Как будто бы мне привели
всё дальнее
с доставкой на дом.
Боюсь, что мимо вновь пройду,
так уже было,
вспоминаю,
и не замечу на ходу,
не отзовусь
и не признаю.
Ведь было же не так давно —
прошел, не замечая, мимо.
А так теперь необходимо,
но повториться не дано.
Очки?
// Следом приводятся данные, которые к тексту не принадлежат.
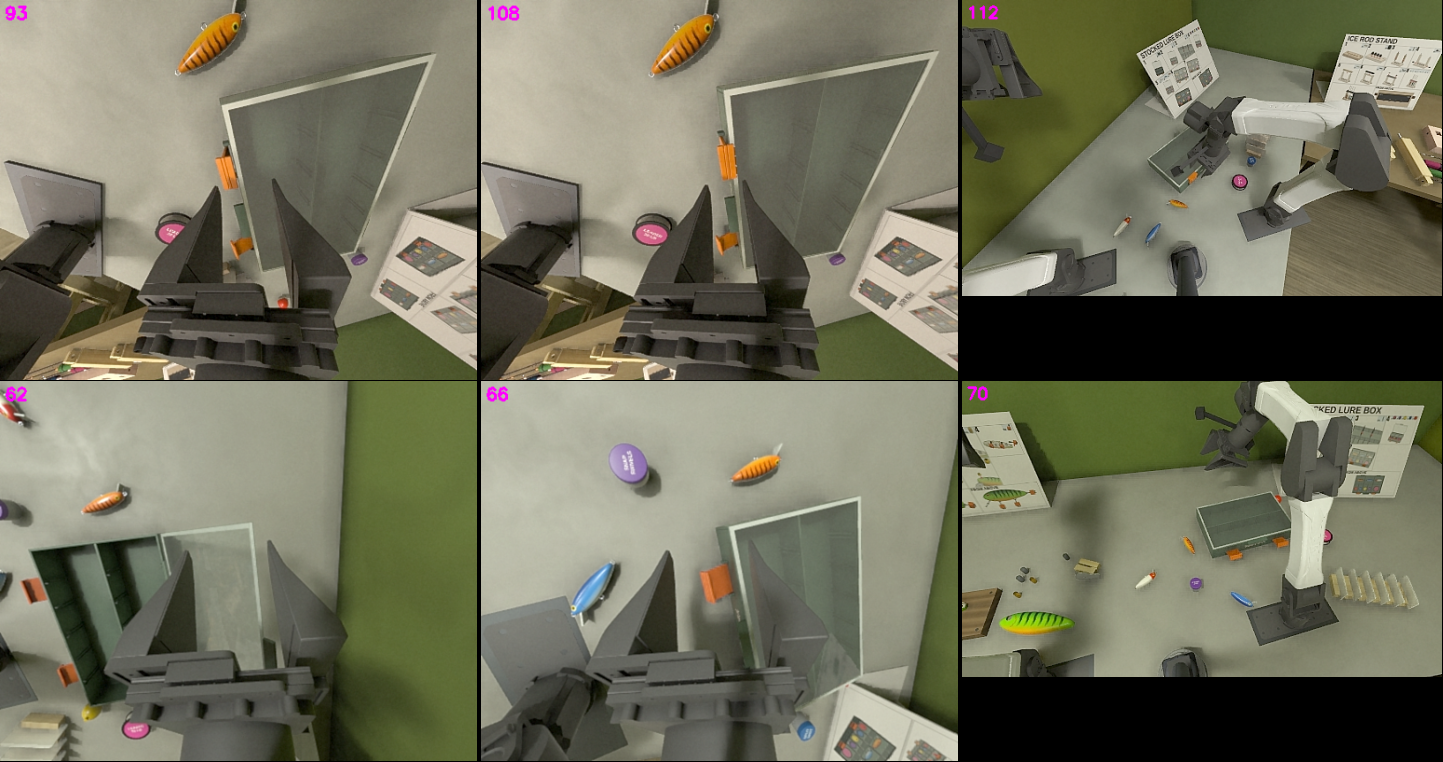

А что они дают?
Очки, они не помогают,
не видят,
а предполагают,
не знают,
а преподают.
Всё хуже вижу,
что вблизи,
Всё лучше вижу вдаль —
всё дальше.
А так недалеко до фальши,
и я прошу тебя:
спаси!
ВЗДОХ ОБЛЕГЧЕНИЯ
124. ТЫ СЛЫШИШЬ?
Уже отболела во мне эта женщина
и отоснилась.
Нет, нет…
отоснилась.
А ваза искрилась и пела,
та ваза, что с нею давно мы купили когда-то.
Та ваза жила на полу, поблескивая синевато…
В тот день было столько цветов.
Куда их девать, мы не знали.
Взявшись за руки,
в солнце,
мы шли по долине Арбата.
В тот день и купили мы эту метровую вазу
и сразу
поставили на пол..
Отболела та женщина
и отоснилась.
А ваза стояла одна эти годы.
И не виновата.
Все эти длинные годы в ней жили цветы.
Моей была ваза.
В ней голос ее просыпался в хрусталинке каждой,
то болью моей, то надеждой, то жаждой,
гранью любой отражаясь
в хрусталике глаза…
И вот,
возвратись из Ханоя,
уставший от зноя Вьетнама,
я вазу свою обхватил
и понес напоить
и цветами наполнить…
И как она вдруг ускользнула —
теперь и не вспомнить.
Склонясь над осколками колкими,
я не верил упрямо.
«Это что за примета?» —
ответа просил у соседей.
«Скажите, к чему бы?» —
тянул онемевшие губы…
И ночью, поднявшись, еле дождался рассвета,
звонил я той женщине:
«Что это значит?
Какая примета?
Ответь мне —
к чему это: вазы той самой не стало?..»
— «Ах, это к хорошему, —
грустно сказала, устало, —
только осколки в доме уже не держи,
понимаешь…»
А тут меня снова дальние взяли дороги.
Опять я взлетел над землей.
И ходил по Парижу.
Когда-то мы с нею ходили вот здесь
и смеялись от счастья.
Несло меня дальше.
И в спящем Мадриде я слышал
звон моей вазы…
Внизу Атлантический океан отзывался,
и дальше
висел над водой до самого Пуэрто-Рико.
Мы ночь догоняли до спелых огней Каракаса.
«Ну что это значит?» —
вопрос разрастался до крика.
«Что это значит?» —
звенела во мне моя ваза…
На правом крыле самолета
Большая Медведица стыла.
В лохматые звезды
месяц взлетел вверх рогами.
И Тихий уже
океан
облаками размыло.
Потом в самолете забрезжил рассвет.
И потом,
это чудо —
Сантьяго
и Исла Ниегра.
И самое это:
в колокола ударяет Пабло Неруда.
Ничего не забуду.
Тихий оплескивал камни.
Необычный дом Пабло,
на каравеллу похожий,
и его самого.
Жал руку морскими руками…
А я всё раздумывал над собою
и что-то итожил…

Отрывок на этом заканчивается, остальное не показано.